LaRI: Layered Ray Intersections for Single-view 3D Geometric Reasoning
This addresses the limitation of conventional depth estimation for single-view 3D reasoning, offering a more comprehensive solution for computer vision tasks involving objects and scenes.
The paper tackles the problem of reasoning about unseen 3D geometry from a single image by introducing LaRI, which models multiple surfaces using layered ray intersections, enabling complete and efficient geometric reasoning. It achieves comparable object-level results to a large generative model with only 4% of its training data and 17% of its parameters, and performs scene-level occluded geometry reasoning in one feed-forward pass.
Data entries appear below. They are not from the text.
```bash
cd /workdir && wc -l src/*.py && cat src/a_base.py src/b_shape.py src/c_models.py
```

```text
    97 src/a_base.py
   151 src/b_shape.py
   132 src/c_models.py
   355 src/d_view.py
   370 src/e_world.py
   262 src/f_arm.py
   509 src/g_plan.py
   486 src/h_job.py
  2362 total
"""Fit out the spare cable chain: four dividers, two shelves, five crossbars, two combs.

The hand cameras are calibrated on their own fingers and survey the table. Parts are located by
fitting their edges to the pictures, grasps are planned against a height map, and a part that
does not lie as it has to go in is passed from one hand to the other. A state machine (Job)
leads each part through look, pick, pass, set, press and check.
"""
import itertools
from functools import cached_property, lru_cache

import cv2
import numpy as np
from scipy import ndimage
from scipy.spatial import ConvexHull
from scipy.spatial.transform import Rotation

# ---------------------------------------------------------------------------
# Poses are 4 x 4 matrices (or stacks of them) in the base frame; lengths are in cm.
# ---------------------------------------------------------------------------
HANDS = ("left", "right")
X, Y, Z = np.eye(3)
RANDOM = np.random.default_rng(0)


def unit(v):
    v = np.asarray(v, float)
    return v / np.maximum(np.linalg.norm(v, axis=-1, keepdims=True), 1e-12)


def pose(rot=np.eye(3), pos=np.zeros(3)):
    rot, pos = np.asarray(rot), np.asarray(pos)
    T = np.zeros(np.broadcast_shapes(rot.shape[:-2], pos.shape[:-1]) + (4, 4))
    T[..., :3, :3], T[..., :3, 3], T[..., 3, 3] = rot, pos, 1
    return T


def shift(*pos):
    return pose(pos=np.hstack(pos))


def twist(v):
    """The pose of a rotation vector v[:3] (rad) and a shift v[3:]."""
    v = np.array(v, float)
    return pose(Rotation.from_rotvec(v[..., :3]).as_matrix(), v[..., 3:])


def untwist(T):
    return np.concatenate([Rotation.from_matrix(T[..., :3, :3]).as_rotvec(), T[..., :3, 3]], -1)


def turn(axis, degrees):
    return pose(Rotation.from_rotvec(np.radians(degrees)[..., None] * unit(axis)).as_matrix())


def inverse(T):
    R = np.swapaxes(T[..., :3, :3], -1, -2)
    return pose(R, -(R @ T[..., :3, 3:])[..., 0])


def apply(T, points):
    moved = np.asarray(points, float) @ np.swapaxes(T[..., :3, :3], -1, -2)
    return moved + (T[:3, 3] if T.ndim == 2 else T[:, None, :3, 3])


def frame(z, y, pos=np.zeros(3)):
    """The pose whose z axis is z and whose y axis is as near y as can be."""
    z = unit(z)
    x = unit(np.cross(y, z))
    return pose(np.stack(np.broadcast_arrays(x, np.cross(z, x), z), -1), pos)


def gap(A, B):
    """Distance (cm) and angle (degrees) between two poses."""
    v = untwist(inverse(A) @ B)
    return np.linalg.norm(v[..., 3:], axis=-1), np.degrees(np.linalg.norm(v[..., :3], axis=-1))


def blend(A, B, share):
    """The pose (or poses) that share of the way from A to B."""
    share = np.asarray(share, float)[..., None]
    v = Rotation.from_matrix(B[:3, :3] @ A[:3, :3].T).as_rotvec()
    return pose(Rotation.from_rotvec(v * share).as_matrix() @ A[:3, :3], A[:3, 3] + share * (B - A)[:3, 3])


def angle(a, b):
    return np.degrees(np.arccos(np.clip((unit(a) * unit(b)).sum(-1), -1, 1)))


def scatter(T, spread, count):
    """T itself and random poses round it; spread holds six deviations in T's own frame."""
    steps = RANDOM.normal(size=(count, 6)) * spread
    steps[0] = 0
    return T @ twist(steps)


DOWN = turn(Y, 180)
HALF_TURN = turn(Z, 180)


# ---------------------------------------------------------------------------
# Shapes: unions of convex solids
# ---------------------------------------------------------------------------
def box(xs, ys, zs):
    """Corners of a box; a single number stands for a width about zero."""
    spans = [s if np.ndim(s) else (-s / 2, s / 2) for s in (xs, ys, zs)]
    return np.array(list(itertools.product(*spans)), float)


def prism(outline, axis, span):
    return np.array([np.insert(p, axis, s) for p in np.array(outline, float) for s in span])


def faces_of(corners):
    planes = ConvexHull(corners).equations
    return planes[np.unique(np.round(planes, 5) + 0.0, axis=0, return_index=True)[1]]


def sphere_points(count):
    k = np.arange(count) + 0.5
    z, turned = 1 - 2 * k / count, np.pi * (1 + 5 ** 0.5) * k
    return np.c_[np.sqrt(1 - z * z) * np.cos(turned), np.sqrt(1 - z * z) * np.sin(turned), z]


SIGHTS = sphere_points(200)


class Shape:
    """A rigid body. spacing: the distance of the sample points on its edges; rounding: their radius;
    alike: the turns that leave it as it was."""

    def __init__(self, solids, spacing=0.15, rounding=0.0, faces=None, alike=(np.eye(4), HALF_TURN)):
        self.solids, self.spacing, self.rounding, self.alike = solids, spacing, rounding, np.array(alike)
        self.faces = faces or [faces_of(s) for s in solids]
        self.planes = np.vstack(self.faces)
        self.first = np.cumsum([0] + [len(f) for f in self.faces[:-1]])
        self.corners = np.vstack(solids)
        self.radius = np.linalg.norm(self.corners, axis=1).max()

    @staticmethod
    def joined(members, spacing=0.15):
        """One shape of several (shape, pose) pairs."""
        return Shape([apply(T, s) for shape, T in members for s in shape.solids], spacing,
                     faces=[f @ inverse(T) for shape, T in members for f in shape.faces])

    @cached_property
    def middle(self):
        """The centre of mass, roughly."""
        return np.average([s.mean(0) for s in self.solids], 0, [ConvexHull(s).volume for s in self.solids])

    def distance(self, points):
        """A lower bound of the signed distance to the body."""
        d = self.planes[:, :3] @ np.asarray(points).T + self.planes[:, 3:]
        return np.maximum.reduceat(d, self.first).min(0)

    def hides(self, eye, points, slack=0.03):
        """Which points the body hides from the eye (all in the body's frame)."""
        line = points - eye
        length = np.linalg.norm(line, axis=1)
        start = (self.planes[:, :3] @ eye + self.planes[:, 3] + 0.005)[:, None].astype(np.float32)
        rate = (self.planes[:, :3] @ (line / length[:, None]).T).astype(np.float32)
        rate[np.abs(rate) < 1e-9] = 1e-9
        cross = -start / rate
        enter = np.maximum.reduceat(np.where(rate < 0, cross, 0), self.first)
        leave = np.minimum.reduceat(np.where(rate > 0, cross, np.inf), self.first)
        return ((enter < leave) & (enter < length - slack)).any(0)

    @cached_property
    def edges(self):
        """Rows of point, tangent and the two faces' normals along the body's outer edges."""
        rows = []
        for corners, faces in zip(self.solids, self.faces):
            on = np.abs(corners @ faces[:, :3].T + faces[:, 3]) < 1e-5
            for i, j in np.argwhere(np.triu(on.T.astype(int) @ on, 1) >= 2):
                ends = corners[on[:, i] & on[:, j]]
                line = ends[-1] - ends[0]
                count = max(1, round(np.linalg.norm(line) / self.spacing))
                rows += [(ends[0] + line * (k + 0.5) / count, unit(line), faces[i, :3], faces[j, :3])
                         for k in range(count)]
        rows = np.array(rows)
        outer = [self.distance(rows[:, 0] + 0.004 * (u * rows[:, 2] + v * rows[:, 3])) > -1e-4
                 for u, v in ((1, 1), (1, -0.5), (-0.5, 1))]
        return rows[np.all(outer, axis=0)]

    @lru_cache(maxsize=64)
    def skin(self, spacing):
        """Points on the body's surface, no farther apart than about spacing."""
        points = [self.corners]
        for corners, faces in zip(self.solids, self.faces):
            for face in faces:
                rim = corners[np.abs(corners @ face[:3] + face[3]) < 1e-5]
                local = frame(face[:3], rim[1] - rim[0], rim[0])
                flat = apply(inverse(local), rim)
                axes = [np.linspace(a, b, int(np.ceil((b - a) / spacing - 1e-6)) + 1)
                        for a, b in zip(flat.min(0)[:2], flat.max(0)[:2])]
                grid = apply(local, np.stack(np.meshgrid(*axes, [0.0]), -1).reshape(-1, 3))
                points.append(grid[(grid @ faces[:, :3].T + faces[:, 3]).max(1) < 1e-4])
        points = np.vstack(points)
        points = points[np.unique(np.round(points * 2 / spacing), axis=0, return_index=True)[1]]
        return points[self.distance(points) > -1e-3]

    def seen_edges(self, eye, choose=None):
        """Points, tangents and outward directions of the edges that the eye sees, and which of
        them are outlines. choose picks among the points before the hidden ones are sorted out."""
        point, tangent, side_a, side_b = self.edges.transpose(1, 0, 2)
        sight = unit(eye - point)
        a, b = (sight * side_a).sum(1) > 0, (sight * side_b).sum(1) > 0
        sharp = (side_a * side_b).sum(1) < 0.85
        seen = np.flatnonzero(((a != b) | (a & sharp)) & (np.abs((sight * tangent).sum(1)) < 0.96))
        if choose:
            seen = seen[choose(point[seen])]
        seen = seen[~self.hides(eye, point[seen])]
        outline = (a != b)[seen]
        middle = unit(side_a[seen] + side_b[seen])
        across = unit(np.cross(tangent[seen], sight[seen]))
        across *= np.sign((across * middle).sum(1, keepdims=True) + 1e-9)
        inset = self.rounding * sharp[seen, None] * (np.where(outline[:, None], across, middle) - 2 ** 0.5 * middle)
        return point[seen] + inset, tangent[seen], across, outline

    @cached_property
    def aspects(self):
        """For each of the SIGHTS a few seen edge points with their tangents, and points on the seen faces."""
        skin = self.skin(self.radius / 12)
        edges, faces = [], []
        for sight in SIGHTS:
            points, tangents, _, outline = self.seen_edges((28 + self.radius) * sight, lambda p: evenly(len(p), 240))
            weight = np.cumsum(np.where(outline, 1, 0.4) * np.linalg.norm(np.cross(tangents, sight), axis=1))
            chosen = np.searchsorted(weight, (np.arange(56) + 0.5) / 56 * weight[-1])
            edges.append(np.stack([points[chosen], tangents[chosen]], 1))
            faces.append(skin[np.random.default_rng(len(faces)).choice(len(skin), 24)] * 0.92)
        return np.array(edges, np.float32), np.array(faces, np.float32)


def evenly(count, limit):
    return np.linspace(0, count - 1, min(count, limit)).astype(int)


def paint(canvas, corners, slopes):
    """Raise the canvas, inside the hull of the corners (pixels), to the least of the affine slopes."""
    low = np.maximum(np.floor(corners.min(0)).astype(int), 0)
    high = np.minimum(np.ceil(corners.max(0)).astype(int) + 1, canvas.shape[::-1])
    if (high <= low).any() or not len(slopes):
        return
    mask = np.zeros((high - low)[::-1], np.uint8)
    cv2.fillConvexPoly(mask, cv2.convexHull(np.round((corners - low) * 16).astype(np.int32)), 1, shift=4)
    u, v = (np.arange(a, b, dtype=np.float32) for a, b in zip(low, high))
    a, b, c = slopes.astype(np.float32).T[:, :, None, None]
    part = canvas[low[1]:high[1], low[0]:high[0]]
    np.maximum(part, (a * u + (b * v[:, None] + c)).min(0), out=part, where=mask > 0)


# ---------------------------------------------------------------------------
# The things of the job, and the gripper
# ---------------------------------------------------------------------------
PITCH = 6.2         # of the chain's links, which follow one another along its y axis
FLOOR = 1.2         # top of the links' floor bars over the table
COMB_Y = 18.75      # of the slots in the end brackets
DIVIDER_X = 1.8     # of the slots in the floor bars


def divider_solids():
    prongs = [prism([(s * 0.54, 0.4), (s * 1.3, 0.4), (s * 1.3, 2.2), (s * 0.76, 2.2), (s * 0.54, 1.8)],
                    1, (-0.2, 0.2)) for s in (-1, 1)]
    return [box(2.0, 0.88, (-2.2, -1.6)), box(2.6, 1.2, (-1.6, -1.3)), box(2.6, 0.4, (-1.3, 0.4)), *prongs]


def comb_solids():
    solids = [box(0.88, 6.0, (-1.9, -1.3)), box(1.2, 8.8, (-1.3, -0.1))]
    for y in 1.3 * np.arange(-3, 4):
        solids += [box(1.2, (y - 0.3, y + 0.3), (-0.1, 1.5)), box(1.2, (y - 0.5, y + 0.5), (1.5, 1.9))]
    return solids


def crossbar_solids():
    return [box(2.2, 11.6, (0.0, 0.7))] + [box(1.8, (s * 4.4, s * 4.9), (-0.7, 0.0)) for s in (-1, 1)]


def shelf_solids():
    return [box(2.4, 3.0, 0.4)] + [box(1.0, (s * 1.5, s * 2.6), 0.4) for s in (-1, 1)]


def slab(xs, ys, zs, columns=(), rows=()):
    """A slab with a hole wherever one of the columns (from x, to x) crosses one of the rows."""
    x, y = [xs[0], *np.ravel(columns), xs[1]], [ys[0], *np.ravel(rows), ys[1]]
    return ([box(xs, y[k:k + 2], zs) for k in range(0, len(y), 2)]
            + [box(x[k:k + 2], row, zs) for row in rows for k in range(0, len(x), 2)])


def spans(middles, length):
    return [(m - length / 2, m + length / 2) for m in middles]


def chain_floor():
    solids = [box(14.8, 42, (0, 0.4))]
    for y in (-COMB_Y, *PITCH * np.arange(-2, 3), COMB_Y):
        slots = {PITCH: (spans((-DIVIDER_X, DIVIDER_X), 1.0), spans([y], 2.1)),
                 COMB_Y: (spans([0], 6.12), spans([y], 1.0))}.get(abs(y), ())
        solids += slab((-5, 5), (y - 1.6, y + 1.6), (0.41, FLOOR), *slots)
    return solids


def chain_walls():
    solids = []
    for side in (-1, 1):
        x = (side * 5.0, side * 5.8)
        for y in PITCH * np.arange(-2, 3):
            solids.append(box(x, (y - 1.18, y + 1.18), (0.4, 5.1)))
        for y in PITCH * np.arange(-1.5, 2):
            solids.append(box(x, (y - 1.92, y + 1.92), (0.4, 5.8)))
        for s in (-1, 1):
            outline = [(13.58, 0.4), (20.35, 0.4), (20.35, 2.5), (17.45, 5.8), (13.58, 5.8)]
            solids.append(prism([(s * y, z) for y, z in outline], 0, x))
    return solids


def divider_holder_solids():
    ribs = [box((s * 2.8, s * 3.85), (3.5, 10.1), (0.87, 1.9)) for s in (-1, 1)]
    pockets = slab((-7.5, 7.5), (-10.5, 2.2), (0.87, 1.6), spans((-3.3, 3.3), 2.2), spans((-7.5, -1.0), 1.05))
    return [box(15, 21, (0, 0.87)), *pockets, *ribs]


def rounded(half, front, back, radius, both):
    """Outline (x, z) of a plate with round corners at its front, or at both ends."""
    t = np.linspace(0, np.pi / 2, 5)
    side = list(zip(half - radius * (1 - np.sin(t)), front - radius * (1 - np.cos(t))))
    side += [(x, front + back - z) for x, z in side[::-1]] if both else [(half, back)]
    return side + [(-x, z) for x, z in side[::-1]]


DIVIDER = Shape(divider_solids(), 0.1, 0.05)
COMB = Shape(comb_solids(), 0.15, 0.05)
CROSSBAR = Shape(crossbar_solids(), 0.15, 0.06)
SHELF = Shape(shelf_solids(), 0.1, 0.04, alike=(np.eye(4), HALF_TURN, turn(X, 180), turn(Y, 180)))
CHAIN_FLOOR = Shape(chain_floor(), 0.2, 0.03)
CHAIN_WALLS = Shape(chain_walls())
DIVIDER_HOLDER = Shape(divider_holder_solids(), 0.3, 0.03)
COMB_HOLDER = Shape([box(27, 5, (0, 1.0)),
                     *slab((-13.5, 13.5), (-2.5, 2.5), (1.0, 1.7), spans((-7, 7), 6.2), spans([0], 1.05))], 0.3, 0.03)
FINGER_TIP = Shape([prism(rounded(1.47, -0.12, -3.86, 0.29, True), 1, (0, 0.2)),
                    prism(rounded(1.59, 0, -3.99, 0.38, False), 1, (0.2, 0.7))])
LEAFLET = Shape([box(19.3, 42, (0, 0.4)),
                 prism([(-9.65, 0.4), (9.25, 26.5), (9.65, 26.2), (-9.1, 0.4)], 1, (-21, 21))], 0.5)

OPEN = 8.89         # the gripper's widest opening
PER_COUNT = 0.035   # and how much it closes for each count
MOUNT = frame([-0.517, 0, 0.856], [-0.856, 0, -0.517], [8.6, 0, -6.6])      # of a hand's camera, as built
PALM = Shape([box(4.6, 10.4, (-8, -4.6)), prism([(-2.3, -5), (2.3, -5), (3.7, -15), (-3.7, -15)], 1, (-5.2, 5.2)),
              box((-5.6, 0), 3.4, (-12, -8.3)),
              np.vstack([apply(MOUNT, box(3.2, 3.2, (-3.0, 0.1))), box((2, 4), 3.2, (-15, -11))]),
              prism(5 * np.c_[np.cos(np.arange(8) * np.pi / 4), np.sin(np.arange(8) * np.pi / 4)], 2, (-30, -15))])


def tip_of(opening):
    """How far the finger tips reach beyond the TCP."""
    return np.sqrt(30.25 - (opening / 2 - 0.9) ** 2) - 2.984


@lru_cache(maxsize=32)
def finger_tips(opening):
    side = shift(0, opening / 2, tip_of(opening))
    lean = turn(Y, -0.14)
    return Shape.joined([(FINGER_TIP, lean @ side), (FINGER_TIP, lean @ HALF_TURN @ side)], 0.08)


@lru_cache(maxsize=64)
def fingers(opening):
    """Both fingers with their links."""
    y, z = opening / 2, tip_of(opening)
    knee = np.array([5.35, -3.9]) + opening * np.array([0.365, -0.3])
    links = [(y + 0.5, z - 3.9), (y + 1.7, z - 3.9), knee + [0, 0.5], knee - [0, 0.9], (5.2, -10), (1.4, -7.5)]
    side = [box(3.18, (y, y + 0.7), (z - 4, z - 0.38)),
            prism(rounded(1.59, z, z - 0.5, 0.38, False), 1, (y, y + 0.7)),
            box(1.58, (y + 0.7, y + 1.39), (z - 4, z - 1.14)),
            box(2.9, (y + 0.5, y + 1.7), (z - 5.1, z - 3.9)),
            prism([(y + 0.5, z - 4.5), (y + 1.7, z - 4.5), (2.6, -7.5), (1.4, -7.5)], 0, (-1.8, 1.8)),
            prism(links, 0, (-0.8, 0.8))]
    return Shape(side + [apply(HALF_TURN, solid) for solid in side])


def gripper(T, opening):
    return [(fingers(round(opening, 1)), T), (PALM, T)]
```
We present layered ray intersections (LaRI), a new method for unseen geometry reasoning from a single image. Unlike conventional depth estimation that is limited to the visible surface, LaRI models multiple surfaces intersected by the camera rays using layered point maps. Benefiting from the compact and layered representation, LaRI enables complete, efficient, and view-aligned geometric reasoning to unify object- and scene-level tasks. We further propose to predict the ray stopping index, which identifies valid intersecting pixels and layers from LaRI's output. We build a complete training data generation pipeline for synthetic and real-world data, including 3D objects and scenes, with necessary data cleaning steps and coordination between rendering engines. As a generic method, LaRI's performance is validated in two scenarios: It yields comparable object-level results to the recent large generative model using 4% of its training data and 17% of its parameters. Meanwhile, it achieves scene-level occluded geometry reasoning in only one feed-forward.